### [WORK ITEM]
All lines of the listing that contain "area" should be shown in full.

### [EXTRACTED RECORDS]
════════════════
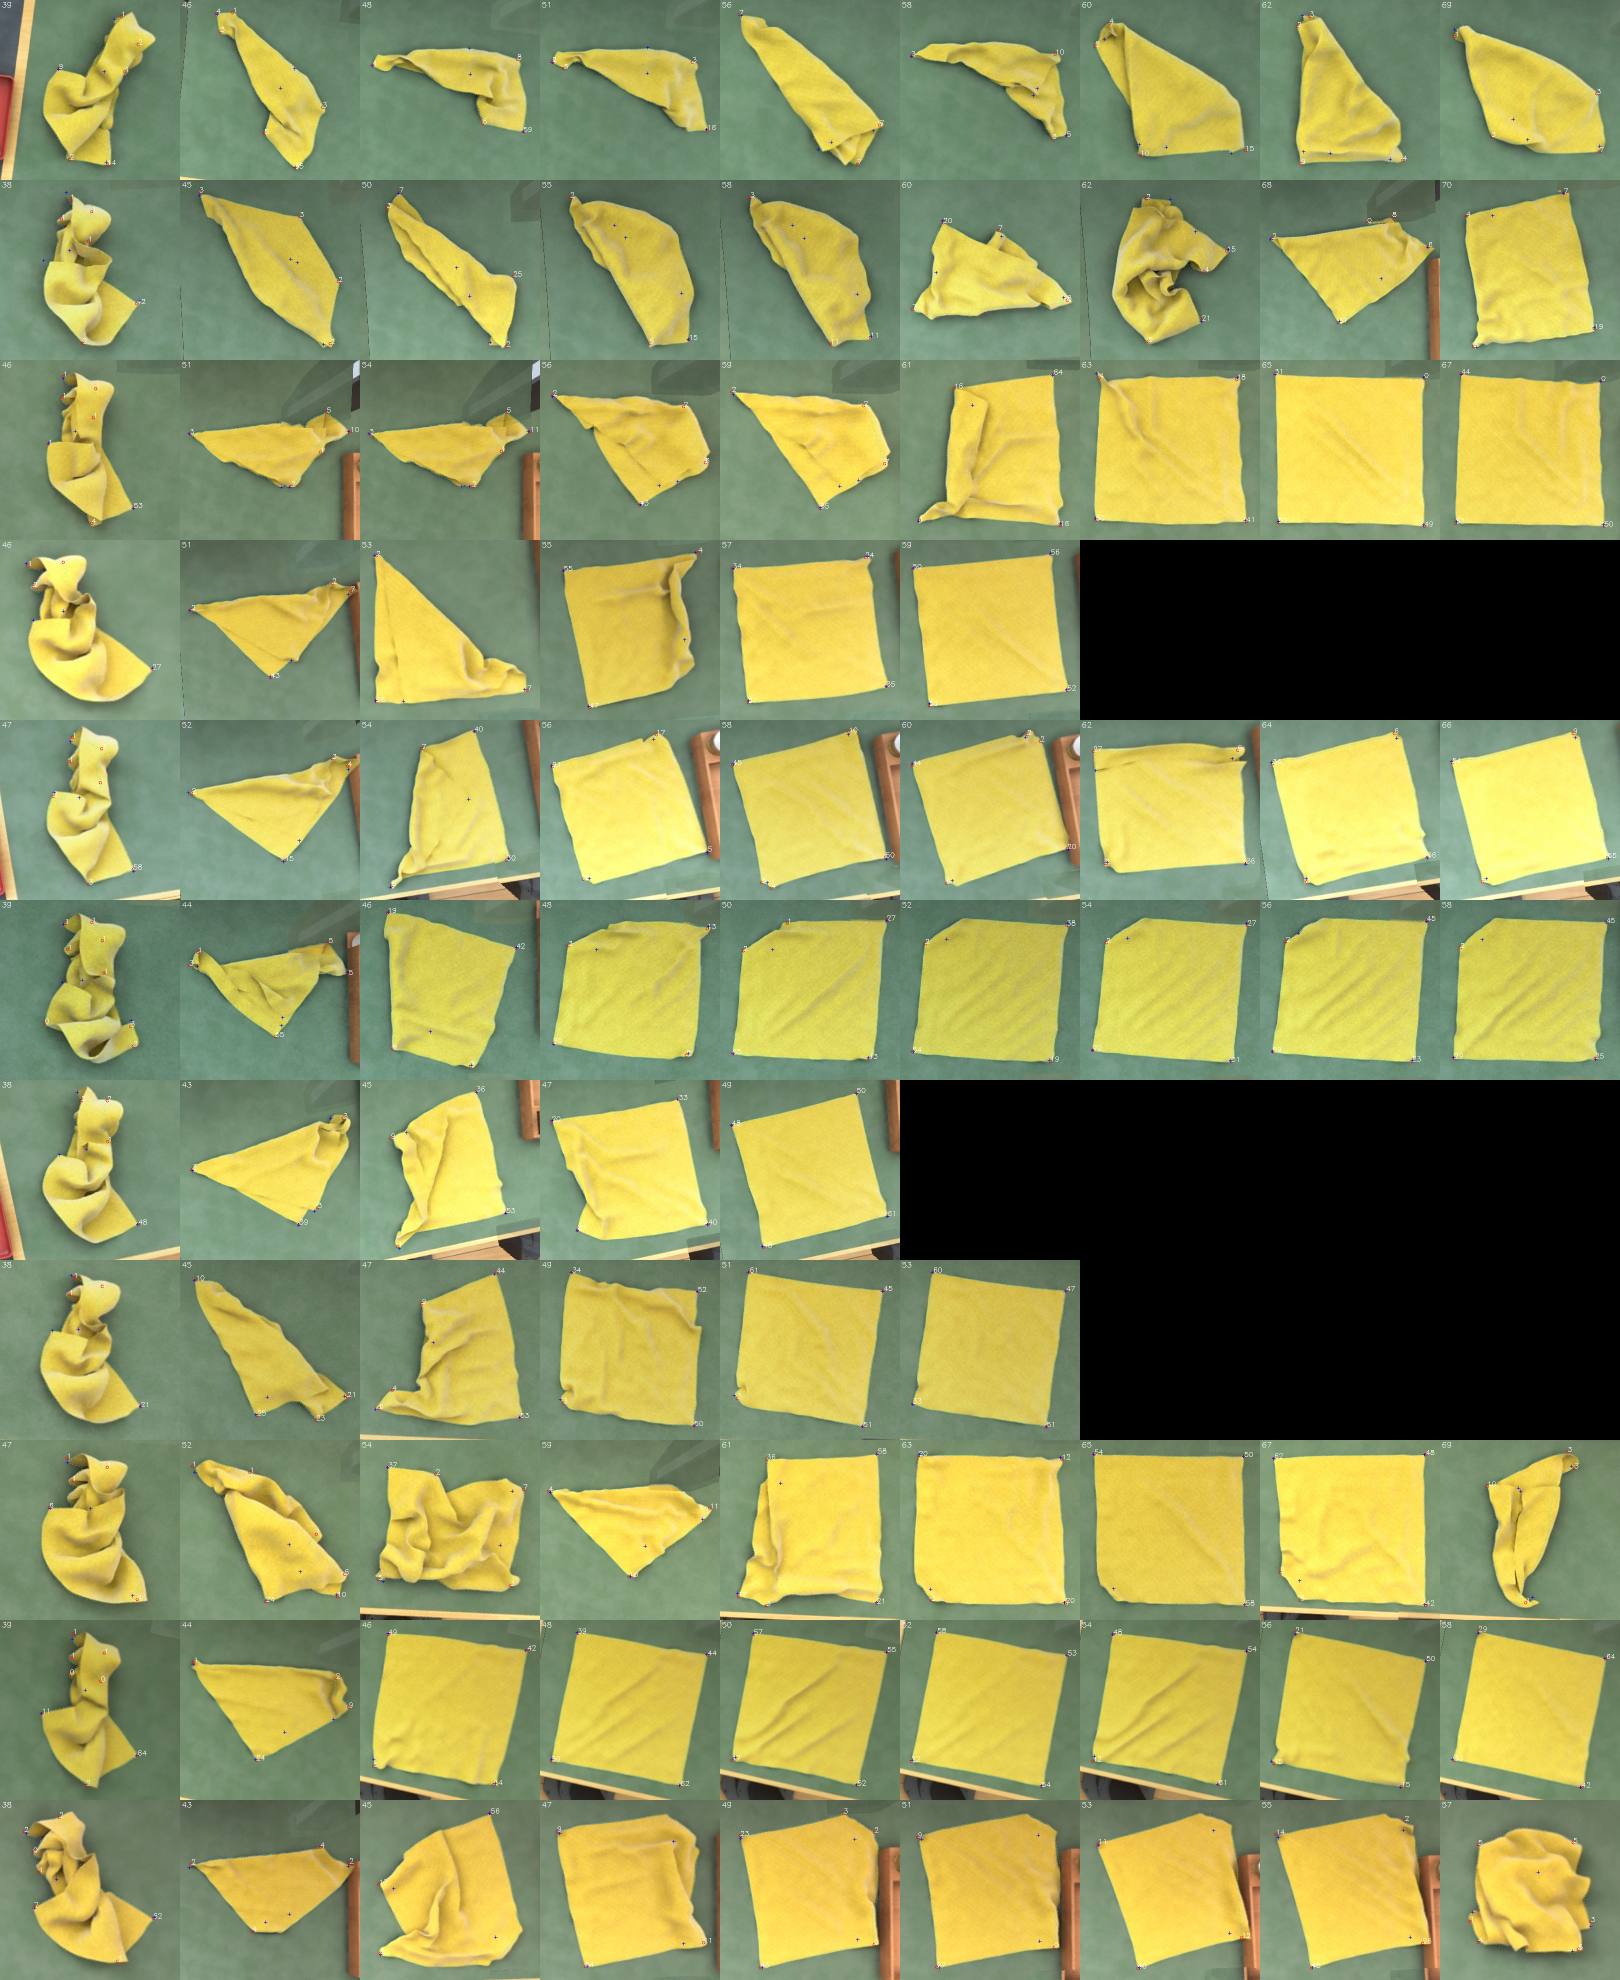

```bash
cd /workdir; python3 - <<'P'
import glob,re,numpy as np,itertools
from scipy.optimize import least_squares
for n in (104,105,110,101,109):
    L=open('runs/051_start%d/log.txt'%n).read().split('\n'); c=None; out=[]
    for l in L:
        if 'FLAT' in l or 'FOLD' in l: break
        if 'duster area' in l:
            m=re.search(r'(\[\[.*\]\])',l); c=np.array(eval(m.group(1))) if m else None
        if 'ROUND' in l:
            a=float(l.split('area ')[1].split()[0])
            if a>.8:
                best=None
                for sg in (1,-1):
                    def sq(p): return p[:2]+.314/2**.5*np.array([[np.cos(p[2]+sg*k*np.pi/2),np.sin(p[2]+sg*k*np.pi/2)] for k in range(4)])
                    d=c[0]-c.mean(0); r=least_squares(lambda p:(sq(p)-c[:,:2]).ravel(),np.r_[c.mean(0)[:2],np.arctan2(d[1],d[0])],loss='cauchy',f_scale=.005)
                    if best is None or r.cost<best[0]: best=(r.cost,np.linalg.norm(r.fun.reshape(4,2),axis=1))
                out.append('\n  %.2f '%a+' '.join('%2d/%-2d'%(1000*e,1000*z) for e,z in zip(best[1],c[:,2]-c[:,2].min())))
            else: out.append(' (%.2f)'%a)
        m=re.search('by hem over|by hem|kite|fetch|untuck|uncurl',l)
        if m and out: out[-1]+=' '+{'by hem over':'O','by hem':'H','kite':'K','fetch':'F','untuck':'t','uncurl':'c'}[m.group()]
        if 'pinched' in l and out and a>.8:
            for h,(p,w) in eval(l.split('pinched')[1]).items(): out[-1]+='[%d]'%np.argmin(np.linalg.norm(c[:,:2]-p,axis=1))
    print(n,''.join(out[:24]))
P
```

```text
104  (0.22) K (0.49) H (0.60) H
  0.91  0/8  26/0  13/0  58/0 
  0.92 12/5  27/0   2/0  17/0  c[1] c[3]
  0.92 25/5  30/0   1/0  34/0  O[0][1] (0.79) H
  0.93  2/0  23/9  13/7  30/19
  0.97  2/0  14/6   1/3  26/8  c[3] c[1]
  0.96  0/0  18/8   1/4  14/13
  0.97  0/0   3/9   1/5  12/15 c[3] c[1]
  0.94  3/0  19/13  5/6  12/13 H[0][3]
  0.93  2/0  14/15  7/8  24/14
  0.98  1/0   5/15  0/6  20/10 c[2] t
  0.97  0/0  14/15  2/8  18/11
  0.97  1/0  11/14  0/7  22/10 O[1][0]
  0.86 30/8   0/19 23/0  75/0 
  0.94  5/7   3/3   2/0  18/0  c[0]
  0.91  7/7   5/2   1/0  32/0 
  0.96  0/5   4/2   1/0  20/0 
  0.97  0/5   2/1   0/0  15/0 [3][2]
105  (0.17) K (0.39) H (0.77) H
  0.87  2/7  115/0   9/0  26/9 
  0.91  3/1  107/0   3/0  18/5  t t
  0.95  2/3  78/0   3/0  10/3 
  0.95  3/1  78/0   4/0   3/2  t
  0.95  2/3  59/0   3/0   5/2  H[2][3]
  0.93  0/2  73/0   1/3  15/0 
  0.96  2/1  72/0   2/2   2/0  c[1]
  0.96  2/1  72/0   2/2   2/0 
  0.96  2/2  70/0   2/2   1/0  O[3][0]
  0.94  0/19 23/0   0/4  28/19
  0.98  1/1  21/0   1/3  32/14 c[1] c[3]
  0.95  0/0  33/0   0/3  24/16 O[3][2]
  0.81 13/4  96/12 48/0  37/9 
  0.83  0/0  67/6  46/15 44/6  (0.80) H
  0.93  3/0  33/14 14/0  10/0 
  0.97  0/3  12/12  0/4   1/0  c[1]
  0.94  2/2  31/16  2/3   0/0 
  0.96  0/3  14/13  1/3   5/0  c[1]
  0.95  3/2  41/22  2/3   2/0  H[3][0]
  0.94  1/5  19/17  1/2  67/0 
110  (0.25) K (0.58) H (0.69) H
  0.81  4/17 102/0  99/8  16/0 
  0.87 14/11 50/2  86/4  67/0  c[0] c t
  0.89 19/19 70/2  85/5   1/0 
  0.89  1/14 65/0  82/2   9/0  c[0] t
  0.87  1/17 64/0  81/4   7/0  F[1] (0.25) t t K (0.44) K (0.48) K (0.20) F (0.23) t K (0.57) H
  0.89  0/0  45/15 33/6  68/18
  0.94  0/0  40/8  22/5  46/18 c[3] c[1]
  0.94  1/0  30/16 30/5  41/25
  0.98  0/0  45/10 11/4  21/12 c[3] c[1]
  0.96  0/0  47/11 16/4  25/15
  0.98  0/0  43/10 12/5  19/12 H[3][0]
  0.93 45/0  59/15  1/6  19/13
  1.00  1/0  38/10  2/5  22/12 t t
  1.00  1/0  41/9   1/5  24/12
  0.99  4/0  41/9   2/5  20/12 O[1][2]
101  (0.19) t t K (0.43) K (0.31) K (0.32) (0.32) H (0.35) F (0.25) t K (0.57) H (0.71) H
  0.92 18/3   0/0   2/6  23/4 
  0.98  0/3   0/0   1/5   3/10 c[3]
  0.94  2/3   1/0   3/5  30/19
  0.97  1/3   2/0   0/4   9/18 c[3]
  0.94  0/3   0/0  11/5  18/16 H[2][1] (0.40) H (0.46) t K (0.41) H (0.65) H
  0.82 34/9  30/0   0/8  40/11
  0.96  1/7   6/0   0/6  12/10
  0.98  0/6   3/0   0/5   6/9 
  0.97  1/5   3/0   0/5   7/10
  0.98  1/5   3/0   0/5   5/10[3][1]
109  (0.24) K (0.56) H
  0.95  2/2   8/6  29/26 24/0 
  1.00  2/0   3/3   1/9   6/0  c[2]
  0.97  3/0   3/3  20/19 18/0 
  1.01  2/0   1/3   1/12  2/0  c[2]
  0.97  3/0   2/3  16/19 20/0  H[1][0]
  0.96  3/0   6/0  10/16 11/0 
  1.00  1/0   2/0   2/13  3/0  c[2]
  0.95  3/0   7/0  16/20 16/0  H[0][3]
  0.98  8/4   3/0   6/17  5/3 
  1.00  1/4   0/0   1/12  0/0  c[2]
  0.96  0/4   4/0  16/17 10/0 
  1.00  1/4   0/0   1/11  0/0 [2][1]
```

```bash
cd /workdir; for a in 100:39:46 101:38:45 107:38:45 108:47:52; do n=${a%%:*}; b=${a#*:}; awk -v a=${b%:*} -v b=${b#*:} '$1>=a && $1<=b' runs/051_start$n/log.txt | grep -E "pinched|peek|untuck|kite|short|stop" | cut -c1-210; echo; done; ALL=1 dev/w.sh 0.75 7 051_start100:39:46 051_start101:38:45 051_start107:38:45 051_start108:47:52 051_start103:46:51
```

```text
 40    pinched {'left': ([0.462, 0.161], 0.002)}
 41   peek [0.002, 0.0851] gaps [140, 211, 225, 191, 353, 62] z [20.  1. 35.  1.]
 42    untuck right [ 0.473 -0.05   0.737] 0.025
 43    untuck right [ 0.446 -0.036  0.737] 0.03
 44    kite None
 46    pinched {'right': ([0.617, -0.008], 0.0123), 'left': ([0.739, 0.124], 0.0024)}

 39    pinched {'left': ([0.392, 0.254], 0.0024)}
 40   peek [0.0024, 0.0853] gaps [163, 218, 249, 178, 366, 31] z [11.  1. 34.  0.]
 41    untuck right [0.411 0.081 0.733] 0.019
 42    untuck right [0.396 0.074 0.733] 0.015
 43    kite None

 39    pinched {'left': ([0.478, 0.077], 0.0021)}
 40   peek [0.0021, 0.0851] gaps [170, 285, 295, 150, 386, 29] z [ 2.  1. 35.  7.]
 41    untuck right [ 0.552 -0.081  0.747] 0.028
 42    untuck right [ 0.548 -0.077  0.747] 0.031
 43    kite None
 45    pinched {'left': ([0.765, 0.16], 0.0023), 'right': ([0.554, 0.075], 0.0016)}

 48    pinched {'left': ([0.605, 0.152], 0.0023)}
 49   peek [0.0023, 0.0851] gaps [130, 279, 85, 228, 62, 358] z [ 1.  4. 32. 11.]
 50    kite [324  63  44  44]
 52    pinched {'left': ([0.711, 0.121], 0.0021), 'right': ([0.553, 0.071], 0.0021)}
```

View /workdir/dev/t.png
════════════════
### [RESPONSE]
        if 'duster area' in l:
            a=float(l.split('area ')[1].split()[0])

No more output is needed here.